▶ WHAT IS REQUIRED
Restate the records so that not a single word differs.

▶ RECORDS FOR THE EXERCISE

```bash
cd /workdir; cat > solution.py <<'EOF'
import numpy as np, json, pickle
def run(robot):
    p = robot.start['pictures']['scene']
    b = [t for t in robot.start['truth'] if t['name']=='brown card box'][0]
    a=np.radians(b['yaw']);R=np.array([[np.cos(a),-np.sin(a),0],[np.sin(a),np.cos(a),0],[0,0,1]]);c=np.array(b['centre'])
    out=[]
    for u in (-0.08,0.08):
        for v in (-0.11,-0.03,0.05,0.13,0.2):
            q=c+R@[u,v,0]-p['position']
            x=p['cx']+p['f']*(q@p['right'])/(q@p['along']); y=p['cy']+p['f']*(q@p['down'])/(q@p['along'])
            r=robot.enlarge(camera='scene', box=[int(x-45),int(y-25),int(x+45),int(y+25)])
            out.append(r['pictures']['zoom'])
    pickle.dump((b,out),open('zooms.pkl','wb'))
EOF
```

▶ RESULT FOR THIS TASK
```bash
cd /workdir; cat > solution.py <<'EOF'
import numpy as np, json, pickle
def run(robot):
    p = robot.start['pictures']['scene']
    b = [t for t in robot.start['truth'] if t['name']=='brown card box'][0]
    a=np.radians(b['yaw']);R=np.array([[np.cos(a),-np.sin(a),0],[np.sin(a),np.cos(a),0],[0,0,1]]);c=np.array(b['centre'])
    out=[]
    for u in (-0.08,0.08):
        for v in (-0.11,-0.03,0.05,0.13,0.2):
            q=c+R@[u,v,0]-p['position']
            x=p['cx']+p['f']*(q@p['right'])/(q@p['along']); y=p['cy']+p['f']*(q@p['down'])/(q@p['along'])
            r=robot.enlarge(camera='scene', box=[int(x-45),int(y-25),int(x+45),int(y+25)])
            out.append(r['pictures']['zoom'])
    pickle.dump((b,out),open('zooms.pkl','wb'))
EOF
```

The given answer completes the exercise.